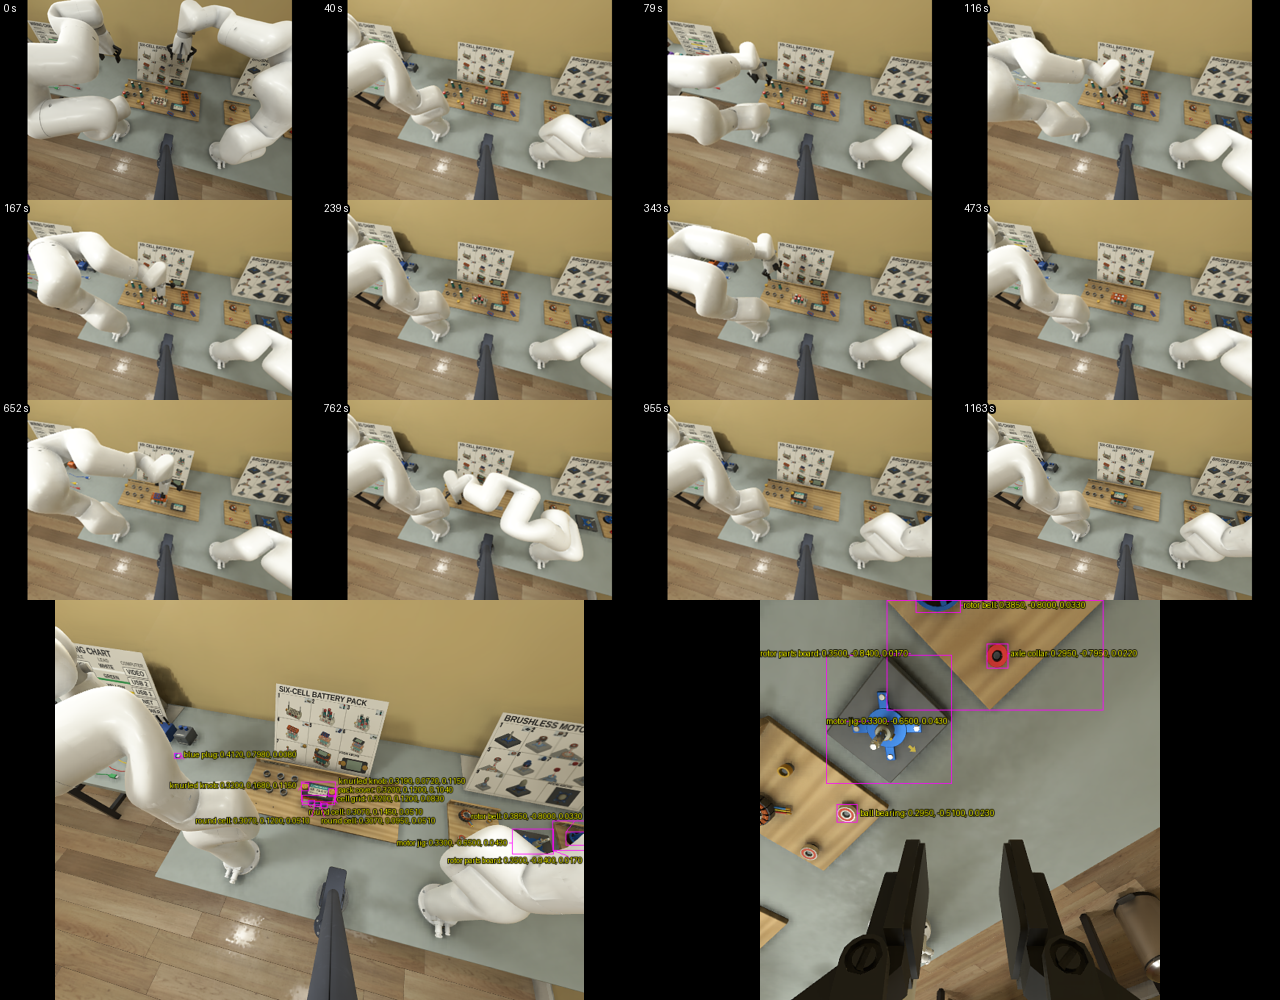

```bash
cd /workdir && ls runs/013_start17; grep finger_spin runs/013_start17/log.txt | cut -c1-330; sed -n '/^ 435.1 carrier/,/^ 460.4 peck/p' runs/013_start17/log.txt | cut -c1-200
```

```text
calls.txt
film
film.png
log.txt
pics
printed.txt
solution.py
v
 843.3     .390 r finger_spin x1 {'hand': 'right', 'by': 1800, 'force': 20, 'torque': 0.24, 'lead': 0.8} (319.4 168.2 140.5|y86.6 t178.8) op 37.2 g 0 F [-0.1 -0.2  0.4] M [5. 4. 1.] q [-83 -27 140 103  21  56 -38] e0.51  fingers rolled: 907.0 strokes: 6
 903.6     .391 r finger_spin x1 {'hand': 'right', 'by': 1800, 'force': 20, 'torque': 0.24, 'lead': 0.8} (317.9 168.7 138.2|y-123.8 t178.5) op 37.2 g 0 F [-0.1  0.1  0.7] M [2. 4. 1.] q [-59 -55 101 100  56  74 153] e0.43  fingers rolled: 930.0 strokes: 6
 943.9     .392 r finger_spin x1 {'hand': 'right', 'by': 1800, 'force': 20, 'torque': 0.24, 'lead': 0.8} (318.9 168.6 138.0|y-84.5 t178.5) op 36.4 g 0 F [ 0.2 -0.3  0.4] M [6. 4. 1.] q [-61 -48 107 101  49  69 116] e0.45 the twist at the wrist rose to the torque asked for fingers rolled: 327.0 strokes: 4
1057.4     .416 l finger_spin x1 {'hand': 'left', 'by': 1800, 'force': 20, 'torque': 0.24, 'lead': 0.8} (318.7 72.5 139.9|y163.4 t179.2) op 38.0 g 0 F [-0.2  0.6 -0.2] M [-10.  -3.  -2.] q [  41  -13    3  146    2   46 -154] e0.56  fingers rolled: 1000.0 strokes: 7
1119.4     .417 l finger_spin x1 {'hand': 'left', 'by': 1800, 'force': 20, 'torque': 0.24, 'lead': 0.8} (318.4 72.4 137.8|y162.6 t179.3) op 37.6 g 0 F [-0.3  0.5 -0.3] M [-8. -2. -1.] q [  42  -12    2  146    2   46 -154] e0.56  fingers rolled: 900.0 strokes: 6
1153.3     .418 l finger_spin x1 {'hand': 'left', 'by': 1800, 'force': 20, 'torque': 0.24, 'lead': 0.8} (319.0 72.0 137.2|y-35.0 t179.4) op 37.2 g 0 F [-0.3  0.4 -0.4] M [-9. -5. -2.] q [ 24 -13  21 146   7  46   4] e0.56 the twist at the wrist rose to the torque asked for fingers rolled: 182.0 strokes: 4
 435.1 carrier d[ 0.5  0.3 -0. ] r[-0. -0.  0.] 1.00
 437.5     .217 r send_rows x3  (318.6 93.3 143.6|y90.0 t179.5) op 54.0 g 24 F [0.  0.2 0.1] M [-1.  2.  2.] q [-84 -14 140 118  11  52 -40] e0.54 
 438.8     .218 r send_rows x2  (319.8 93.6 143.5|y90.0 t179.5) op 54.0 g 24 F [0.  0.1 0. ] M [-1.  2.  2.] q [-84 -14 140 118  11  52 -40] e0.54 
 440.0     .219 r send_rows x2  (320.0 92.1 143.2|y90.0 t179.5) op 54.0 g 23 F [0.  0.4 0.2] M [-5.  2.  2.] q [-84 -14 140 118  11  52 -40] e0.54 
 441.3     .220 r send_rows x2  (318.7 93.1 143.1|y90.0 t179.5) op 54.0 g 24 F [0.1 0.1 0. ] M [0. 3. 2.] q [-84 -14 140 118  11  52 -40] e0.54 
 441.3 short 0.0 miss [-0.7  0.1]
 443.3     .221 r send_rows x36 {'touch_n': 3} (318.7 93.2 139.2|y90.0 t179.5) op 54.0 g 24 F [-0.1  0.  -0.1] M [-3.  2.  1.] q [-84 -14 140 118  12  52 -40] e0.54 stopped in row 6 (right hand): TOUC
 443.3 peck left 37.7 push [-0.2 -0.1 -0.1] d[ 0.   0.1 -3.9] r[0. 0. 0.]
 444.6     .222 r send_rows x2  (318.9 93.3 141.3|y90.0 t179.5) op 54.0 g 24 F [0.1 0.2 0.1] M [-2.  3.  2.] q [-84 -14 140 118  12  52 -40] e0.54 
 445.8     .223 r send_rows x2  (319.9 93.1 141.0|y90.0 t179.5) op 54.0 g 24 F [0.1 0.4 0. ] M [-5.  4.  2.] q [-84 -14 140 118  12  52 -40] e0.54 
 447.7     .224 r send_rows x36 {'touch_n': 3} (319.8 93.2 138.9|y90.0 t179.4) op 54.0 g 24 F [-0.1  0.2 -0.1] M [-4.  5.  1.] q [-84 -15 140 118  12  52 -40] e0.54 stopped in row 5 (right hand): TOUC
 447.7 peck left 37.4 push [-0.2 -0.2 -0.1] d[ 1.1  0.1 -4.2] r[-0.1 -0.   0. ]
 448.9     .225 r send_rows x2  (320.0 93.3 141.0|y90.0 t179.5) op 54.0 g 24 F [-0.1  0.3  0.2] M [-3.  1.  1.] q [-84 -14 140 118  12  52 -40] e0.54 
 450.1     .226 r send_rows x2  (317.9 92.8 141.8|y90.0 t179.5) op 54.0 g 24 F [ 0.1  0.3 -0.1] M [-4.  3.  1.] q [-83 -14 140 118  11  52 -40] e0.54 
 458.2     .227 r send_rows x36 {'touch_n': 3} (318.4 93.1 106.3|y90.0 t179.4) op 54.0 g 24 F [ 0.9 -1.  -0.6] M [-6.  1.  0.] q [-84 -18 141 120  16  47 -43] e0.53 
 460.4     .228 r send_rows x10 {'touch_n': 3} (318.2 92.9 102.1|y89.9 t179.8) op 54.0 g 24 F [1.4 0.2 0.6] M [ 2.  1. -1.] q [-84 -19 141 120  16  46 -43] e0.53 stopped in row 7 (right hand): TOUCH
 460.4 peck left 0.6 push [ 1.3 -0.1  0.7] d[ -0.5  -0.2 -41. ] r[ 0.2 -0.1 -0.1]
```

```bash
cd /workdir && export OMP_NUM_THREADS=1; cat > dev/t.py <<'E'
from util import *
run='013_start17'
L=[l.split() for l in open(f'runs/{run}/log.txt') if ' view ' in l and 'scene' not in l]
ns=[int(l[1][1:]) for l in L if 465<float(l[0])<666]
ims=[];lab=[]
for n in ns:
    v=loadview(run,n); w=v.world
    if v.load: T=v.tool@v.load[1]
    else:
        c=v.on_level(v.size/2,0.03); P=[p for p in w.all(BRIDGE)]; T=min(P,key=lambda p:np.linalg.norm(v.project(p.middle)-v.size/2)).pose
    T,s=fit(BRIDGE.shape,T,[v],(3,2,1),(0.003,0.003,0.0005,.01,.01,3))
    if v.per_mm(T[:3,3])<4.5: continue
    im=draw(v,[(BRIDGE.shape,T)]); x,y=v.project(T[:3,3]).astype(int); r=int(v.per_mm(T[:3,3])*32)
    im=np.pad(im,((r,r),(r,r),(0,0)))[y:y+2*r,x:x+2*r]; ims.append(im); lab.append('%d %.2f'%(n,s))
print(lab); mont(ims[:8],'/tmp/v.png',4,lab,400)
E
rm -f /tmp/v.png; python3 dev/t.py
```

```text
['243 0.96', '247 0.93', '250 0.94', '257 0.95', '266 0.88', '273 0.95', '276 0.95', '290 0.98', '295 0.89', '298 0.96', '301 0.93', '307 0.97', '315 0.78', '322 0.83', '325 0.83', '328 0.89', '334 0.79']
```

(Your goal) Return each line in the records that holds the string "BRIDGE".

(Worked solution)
        c=v.on_level(v.size/2,0.03); P=[p for p in w.all(BRIDGE)]; T=min(P,key=lambda p:np.linalg.norm(v.project(p.middle)-v.size/2)).pose
    T,s=fit(BRIDGE.shape,T,[v],(3,2,1),(0.003,0.003,0.0005,.01,.01,3))
    im=draw(v,[(BRIDGE.shape,T)]); x,y=v.project(T[:3,3]).astype(int); r=int(v.per_mm(T[:3,3])*32)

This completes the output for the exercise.